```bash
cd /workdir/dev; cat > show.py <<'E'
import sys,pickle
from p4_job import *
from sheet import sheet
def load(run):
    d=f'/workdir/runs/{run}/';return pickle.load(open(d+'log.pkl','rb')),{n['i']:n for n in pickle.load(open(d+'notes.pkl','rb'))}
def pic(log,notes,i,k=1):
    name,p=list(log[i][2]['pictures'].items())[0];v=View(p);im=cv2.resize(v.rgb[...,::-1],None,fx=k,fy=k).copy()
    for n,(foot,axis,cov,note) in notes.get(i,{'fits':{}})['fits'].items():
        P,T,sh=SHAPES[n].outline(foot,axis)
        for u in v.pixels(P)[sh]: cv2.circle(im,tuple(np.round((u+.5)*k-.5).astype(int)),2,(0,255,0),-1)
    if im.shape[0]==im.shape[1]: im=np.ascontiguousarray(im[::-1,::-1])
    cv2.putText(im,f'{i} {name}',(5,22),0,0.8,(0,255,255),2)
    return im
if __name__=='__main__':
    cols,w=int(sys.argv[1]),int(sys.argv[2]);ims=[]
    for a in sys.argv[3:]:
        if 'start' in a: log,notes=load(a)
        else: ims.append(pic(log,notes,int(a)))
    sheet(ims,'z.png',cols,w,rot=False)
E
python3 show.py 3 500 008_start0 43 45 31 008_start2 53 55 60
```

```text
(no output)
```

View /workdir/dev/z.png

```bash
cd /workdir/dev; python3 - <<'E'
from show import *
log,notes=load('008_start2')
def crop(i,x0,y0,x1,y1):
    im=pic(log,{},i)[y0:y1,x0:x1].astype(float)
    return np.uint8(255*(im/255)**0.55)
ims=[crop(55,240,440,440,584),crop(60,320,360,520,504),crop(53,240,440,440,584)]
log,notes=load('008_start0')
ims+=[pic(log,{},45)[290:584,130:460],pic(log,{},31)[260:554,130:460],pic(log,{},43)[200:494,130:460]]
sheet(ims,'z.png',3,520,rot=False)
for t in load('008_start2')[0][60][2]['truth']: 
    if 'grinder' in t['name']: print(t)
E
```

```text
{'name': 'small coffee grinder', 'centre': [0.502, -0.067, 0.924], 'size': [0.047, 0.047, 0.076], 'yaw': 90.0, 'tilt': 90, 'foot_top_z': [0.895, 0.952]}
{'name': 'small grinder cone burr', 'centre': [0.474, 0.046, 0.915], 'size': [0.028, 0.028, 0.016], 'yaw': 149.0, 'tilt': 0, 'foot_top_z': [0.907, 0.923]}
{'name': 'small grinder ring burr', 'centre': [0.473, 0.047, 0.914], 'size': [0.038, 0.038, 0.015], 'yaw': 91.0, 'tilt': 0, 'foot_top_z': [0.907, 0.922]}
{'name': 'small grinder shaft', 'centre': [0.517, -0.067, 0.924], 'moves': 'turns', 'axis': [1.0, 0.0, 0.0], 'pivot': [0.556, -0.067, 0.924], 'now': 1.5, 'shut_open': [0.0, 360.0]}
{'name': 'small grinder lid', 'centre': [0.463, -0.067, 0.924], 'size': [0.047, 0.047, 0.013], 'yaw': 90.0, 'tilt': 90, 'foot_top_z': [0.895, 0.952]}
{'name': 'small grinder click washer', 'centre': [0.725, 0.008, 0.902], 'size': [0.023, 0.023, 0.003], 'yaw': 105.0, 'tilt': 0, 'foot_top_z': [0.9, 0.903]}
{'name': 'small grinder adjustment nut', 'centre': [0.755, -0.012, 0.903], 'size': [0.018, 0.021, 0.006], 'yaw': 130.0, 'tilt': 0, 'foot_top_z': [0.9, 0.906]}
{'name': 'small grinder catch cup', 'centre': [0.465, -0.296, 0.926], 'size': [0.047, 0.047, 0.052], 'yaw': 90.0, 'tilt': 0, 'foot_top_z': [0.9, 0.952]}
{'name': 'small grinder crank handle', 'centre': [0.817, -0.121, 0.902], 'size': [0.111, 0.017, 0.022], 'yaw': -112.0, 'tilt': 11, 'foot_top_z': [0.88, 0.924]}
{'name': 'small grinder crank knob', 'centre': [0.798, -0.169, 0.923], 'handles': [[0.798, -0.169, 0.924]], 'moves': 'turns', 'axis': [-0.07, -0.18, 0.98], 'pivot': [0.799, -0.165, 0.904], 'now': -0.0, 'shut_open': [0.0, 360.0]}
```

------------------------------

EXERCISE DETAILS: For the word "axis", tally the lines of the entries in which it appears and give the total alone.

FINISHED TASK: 4